Josh Klein can be classified as a passionate hacker of all things. He examines systems, then he takes them apart, and finally he puts different pieces together to produce something new and more effective. He hacks everything. His list includes social systems, consumer hardware, computer networks, institutions, animal behavior, and many more. Klein has learnt that the greatest innovations come from rethinking ordinary situations or hacking- a do-it-yourself movement with roots inside the engineering community.

Understanding the definition of a hacker is important. A hacker is someone who is willing to take a system apart to create new opportunities. A “hack” in the traditional engineering sense is a clever re-use of technology or systems to achieve a superior result. It is increasingly becoming the most common means of innovation available to any organization or individual. Join Joshua Klein as he explains how hacking allows success everywhere, for anyone – from the tooth fairy to the publishing industry – and how we as hackers can herald global improvements by being exactly who we are.
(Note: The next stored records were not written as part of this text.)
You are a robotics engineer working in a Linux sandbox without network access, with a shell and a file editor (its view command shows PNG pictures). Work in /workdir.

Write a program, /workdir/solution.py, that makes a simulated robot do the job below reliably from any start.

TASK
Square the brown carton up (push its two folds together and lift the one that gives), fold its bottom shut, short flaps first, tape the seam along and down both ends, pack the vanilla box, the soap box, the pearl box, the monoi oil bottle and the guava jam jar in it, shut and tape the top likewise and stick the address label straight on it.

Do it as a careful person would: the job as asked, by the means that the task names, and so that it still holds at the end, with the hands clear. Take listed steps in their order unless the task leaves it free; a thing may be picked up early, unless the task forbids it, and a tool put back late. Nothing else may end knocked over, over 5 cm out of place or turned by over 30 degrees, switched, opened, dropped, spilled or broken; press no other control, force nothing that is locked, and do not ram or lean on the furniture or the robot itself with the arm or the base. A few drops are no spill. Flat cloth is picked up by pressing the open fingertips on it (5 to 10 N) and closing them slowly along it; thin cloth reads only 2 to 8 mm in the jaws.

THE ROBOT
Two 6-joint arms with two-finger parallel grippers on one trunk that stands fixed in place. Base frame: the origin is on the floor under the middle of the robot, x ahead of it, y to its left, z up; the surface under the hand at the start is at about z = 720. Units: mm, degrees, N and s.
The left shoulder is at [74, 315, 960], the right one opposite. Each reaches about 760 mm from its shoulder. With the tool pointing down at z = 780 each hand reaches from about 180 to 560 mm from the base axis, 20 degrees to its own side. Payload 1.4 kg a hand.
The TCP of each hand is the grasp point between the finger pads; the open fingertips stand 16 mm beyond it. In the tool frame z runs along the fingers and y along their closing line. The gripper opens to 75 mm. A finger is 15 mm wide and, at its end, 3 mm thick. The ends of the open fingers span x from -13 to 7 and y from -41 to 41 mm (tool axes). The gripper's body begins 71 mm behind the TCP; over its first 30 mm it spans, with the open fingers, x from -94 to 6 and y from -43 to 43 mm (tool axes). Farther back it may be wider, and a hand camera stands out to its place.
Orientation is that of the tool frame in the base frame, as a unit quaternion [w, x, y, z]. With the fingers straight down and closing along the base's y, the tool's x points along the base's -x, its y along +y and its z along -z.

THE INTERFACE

See keynotes with Josh Klein

    Keynote by Speaker Josh Klein

    Lulz to Larceny: A How To Guide to Self-Defence in a New Media World

    • Anonymous. Black Hat Hackers. Facebook Stalkers. Learn about the very latest in hacking tools and attack methodologies, from a corporate and personal perspective, as well as what to do to defend against them.

     

    Keynote by Speaker Josh Klein

    How Everyone Can Innovate: From the Tooth Fairy to Television

    • Innovation is something anyone can do – it’s what we were born for. Hear several different examples of how thinking outside the box resulted in unprecedented success – and how you can enjoy the same.

     

    Keynote by Speaker Josh Klein

    Meritocratic Marketplaces; The secret side to the megatrends you thought you understood

    • “Transparency,” “Big Data,” “The Cloud”: we’ve all heard the buzzwords, but what do they *mean*? The answer turns out to be both more and less than you’d think. Come discover how common opinion has shortsighted the impact and opportunity of the biggest trends we’ve all misunderstood.

     

    Keynote by Speaker Josh Klein

    Hacking Work; How Work is Broken and How We Can Fix It – From the Bottom Up

    • We all know that big bureaucracies are struggling to keep up with the pace of change. Turn one of your biggest costs – frustrated employees – into one of your biggest assets. (Based on my recent book.)

     

    Keynote by Speaker Josh Klein

    Synanthropy; How parasitic species can be coopted to beneficial systems

    • Rats, cockroaches, deer, crows – all of these species are hyperadapted to living with humanity (synanthropes), and yet we persist in trying to eradicate them. It turns out that with a little ingenuity we can make them productive elements of human society, instead. Find out how as we explore synanthropy.
10.13.2014

Interview with Josh Klein

What is the message you hope people take away from your presentations?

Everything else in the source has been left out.